In 2015, Hawkins started the Company of Writers, offering authors' services to writers at every level of their careers. He lives in Connecticut.

In 2016, Hawkins pleaded guilty to one count of larceny in the first degree for embezzling almost half a million dollars that had belonged to the clients of his law office. He was sentenced to ten years in prison, a sentence suspended after two years served, and five years of probation. He was required to make "best efforts" to pay $414,674 in restitution to the state’s Client Security Fund, which had reimbursed some of the clients whose funds were embezzled, and also to attend 100 hours of mandatory community service.

==Works==

===The Rage of Achilles===
Hawkins's first novel, The Rage of Achilles, is a novelization of Homer's Iliad, told in modern and sometimes graphic language. Based on Julian Jaynes's hypothesis of the development of consciousness and the breakdown of bicameral mentality, it depicts the formation of the modern mind in the crucible of Bronze Age warfare. "The vast majority of the characters in 'The Rage of Achilles' are highly susceptible to bicameral hallucinations. When faced with pressing challenges or cognitive dissonance, the gods 'speak to them' and even manifest visually. In keeping with Jaynes’s theory, these hallucinations are produced by the non-dominant hemisphere and perceived by the dominant voices from within the mind, wrapped in the trappings of an outer pantheon. Against this backdrop of hallucination-fueled men, a few characters are deaf to the voices of the gods. The Trojan prince Paris and the Ithacan hero Odysseus both experience the world with modern minds. Odysseus especially provides the reader with a sympathetic consciousness through which to understand these violent men and their alien thoughts. He's forced to nod and go along with the bicameral humans in his midst, unable to come clean about the divine silence in his head. At the same time, every diplomatic or strategic idea that he shares with the Achaeans is attributed to the goddess Athena speaking through him."

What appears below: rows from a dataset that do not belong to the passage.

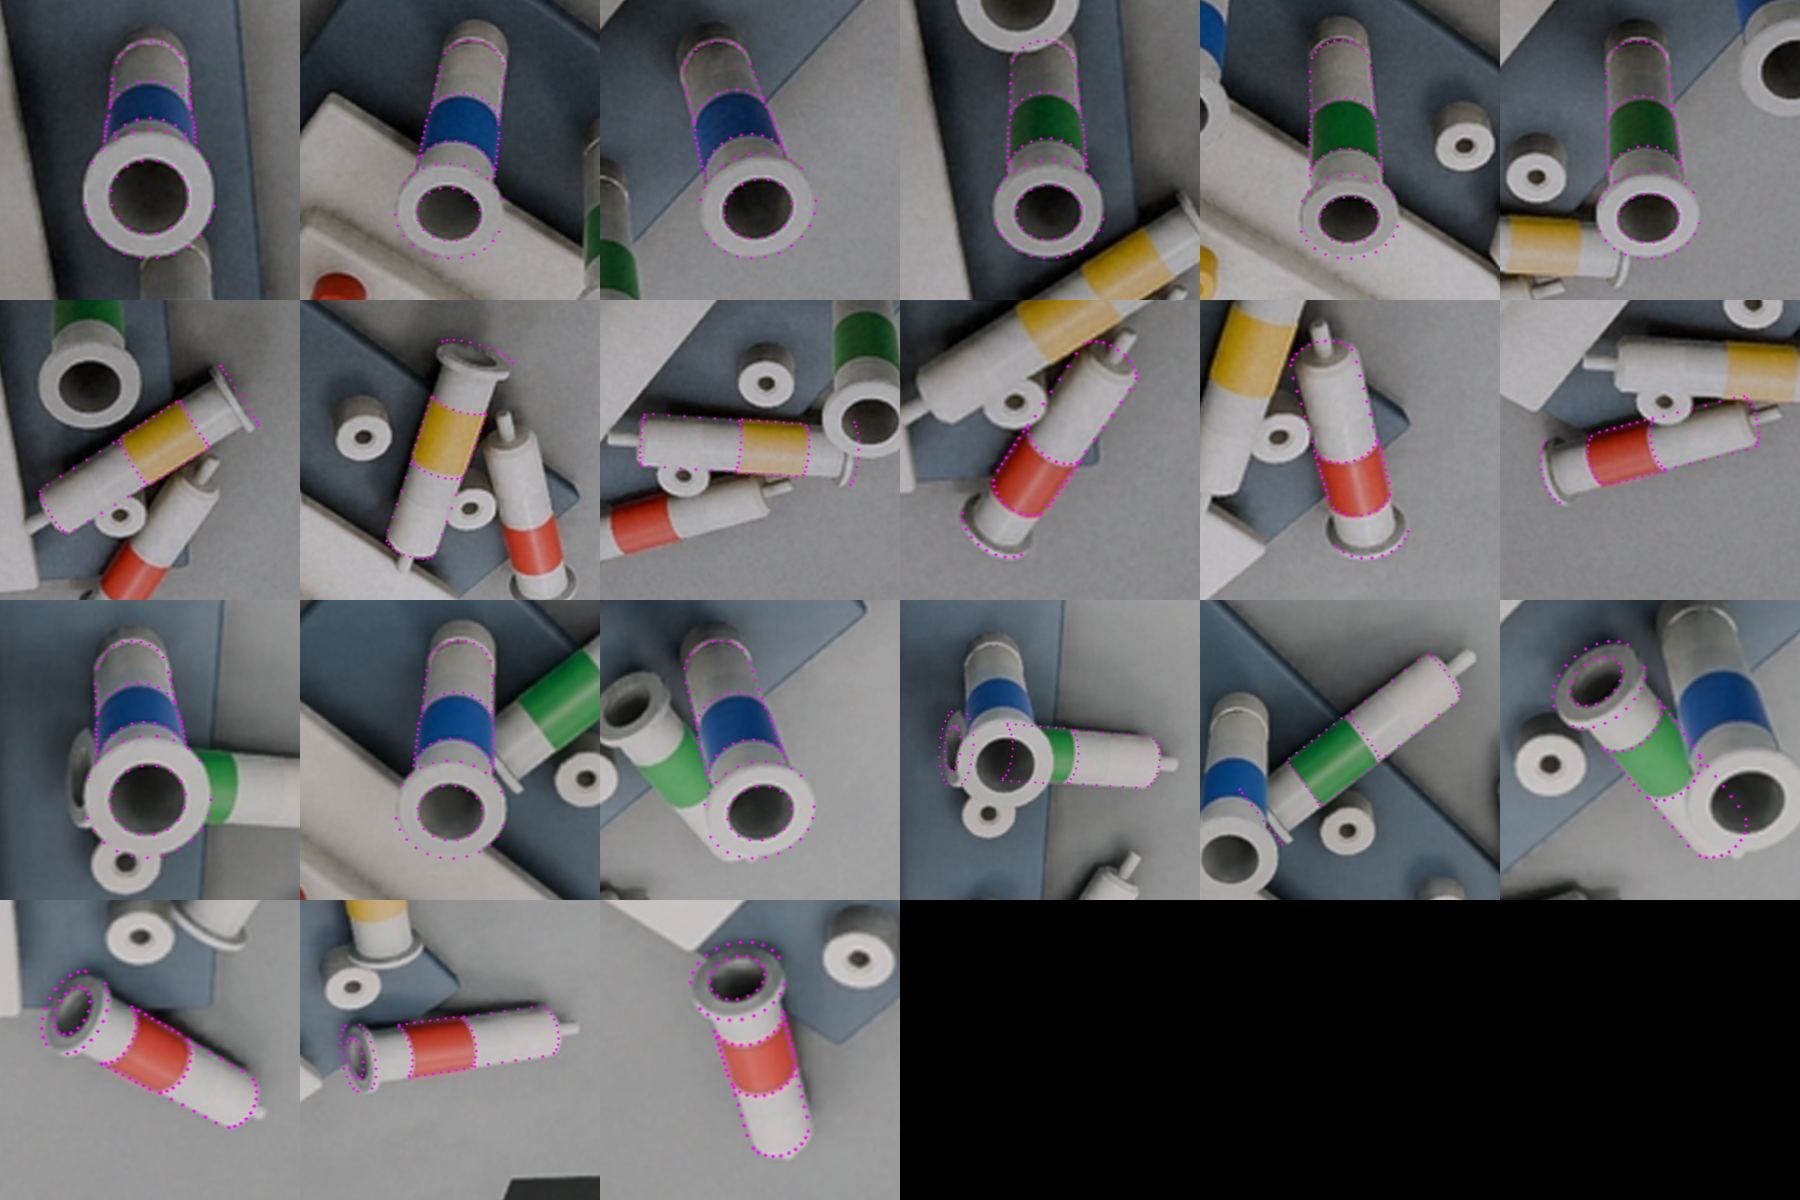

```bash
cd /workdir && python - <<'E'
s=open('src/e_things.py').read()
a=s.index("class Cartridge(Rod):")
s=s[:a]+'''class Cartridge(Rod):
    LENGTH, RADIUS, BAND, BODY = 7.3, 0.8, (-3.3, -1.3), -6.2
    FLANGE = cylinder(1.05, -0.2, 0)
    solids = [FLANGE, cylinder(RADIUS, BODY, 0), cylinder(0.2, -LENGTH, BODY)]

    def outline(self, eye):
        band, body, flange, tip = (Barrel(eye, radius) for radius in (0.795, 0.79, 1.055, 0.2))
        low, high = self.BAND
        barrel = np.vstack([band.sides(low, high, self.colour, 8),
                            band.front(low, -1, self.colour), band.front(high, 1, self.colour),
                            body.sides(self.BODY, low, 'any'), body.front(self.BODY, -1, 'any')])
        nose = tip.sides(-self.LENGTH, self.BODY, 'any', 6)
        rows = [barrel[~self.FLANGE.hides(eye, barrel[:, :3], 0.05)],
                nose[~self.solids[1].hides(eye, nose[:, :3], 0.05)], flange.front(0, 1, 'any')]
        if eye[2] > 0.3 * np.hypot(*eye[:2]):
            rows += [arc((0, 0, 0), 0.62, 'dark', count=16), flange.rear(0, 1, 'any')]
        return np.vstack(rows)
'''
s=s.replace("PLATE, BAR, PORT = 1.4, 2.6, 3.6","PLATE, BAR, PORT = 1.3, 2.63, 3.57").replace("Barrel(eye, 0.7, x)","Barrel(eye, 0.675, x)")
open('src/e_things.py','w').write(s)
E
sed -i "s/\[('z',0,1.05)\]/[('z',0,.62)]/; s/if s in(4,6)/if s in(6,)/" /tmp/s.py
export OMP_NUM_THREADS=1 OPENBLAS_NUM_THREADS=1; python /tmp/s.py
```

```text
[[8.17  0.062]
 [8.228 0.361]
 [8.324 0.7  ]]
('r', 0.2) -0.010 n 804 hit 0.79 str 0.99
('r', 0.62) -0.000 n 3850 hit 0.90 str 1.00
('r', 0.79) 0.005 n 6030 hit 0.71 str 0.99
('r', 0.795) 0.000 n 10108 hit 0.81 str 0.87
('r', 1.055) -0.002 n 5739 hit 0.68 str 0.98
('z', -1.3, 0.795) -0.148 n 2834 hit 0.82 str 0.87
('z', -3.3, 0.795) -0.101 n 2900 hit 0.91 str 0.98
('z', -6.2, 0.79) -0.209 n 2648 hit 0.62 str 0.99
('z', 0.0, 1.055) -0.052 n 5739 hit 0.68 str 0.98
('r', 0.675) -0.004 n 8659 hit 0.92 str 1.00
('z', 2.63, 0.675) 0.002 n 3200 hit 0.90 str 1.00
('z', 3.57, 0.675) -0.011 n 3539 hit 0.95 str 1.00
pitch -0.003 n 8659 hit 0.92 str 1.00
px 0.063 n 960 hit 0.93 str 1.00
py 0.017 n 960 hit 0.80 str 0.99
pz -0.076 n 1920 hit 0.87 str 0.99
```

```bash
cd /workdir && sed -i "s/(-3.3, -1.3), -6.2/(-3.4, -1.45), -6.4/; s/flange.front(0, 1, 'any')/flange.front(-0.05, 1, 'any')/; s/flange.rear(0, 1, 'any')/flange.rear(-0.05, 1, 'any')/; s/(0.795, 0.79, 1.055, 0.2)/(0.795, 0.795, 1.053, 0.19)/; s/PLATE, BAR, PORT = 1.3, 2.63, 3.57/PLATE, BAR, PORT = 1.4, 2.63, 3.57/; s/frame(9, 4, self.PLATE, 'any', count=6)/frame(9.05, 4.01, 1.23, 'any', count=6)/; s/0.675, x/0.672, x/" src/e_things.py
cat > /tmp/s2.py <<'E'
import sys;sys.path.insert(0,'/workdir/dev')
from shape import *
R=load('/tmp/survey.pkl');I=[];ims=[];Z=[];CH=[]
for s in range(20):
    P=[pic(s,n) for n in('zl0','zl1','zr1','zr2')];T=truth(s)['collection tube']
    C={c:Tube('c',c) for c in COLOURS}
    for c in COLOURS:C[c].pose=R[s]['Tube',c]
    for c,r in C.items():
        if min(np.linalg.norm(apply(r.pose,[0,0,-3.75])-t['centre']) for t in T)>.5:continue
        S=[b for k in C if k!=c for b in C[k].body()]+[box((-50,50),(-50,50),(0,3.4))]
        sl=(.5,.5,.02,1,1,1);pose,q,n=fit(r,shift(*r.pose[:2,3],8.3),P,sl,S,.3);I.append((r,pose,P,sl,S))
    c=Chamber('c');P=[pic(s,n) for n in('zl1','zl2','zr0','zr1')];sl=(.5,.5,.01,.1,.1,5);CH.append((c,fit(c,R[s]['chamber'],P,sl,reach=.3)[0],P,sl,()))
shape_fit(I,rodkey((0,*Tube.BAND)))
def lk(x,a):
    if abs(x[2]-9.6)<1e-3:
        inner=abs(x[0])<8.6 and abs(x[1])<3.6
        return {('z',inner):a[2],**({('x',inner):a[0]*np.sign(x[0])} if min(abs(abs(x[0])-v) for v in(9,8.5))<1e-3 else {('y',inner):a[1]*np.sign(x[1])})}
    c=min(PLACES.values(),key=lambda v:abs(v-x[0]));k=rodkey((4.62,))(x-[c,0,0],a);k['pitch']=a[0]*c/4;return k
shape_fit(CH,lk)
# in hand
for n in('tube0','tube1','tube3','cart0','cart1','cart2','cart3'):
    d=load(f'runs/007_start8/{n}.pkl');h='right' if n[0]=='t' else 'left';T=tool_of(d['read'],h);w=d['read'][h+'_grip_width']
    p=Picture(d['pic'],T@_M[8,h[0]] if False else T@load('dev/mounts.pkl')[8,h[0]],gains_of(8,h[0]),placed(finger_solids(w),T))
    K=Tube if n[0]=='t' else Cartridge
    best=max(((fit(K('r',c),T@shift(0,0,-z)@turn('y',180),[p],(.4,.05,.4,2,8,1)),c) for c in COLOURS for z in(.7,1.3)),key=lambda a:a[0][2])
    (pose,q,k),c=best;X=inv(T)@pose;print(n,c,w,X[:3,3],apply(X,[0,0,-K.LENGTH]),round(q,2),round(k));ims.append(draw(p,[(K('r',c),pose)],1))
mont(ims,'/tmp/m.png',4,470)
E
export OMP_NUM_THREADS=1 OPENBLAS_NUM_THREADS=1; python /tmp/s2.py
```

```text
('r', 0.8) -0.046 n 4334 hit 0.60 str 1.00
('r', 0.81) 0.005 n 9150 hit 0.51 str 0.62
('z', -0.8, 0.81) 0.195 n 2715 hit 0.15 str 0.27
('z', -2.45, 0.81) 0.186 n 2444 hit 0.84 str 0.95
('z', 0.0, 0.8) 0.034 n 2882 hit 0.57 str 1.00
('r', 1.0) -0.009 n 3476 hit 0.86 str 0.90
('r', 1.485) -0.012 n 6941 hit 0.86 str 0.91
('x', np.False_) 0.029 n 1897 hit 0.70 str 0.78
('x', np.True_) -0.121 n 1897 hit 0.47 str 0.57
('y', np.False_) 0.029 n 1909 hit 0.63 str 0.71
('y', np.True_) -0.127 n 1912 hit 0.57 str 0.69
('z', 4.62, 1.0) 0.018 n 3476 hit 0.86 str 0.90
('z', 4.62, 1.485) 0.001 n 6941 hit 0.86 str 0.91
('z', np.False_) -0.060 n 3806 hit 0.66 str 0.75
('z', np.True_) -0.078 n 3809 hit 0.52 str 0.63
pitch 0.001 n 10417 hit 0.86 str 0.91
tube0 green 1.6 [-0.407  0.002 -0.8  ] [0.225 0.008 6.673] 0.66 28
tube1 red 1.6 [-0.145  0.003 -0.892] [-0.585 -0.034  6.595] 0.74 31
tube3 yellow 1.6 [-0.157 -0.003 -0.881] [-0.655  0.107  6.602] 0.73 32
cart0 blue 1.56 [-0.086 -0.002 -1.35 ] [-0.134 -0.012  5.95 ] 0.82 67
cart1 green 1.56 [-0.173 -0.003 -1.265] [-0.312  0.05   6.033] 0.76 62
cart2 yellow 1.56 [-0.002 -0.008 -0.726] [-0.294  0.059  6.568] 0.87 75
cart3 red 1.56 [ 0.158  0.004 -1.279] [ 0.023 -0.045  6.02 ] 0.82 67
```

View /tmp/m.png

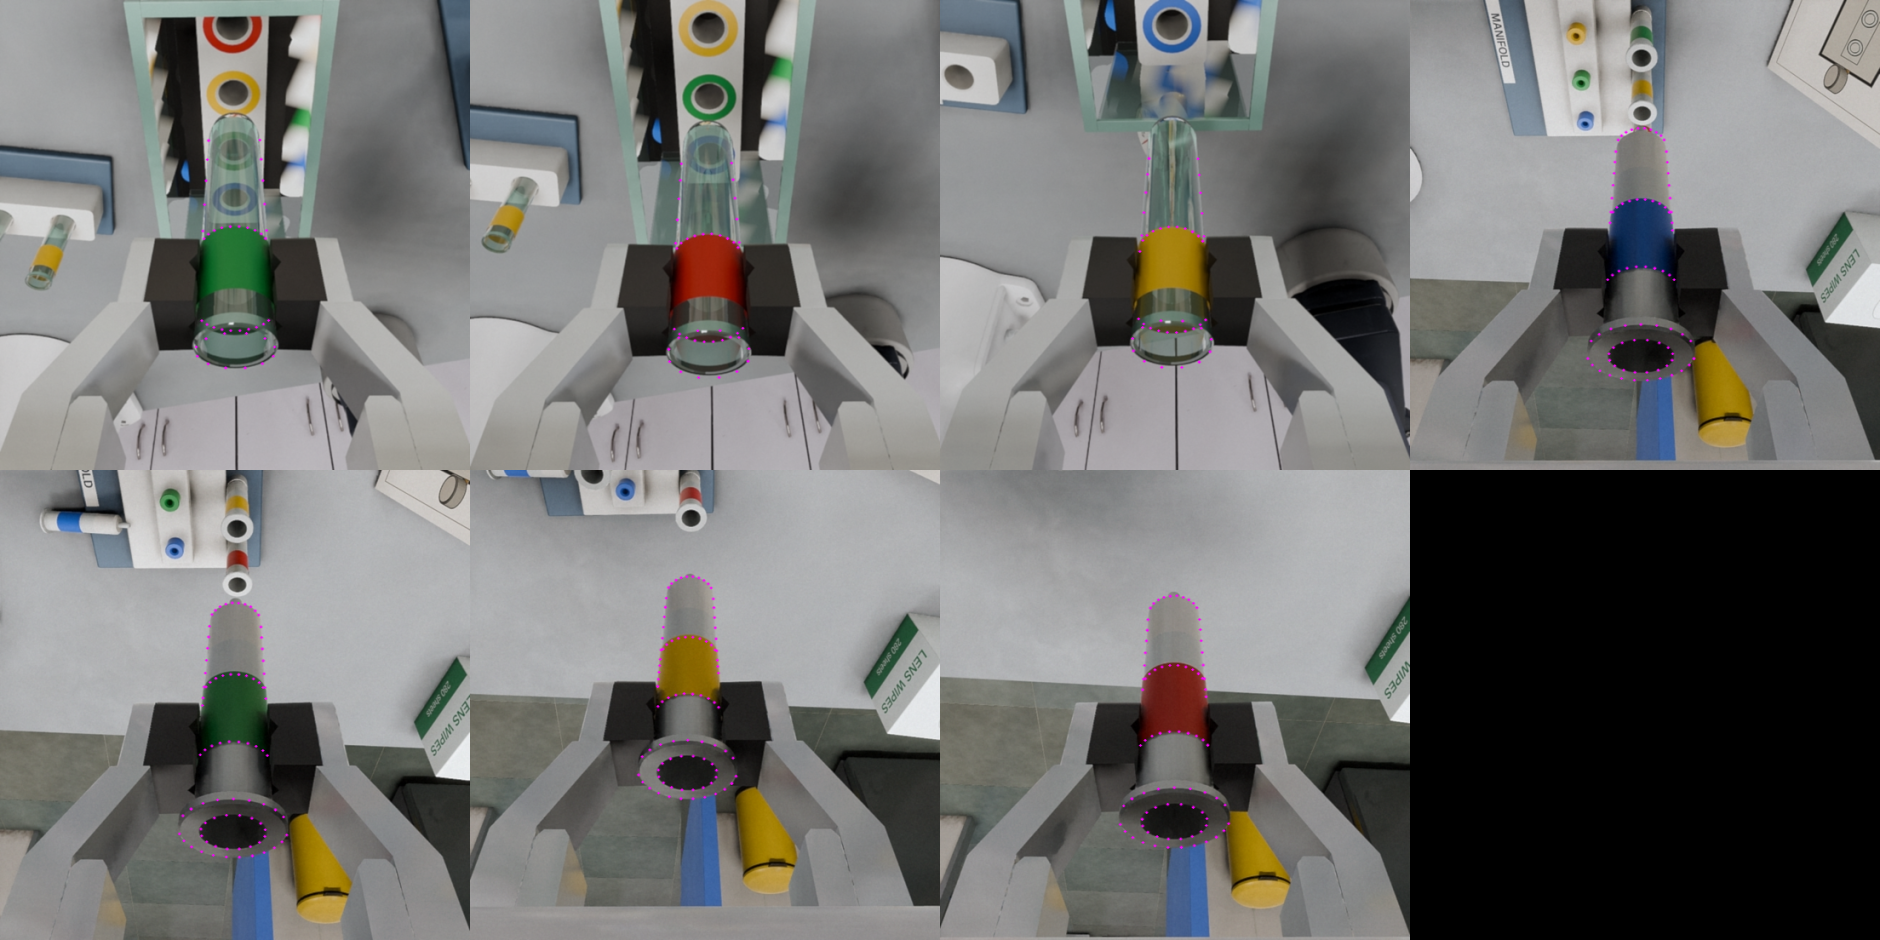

It was published in 2009 by Casperian Books.

===American Neolithic===

In his second novel, American Neolithic, Hawkins moves from the Homeric past to a dystopian future. Set in a moving-target day after tomorrow, the United States has become a Police State Lite: Drones patrol the skies; the black-uniformed Homeland Police have exclusive jurisdiction over any matter touching on national security; the Patriot Amendments have rendered civil liberties nominal. Into this world comes the last literate member of the last surviving band of Neanderthals, only to be caught up in a hip-hop murder and a courtroom confrontation with scientific creationism, the state religion of what his cynical lawyer calls a "trailer park theocracy."

Kirkus Reviews named it a Best Book of 2014, calling it "a towering work of speculative fiction." Rain Taxi described it as "a special novel; thematically rich, it also provides all the pleasures of a hard-boiled thriller. The unique premise and lovingly crafted characters will stay with you long after you’ve closed the book."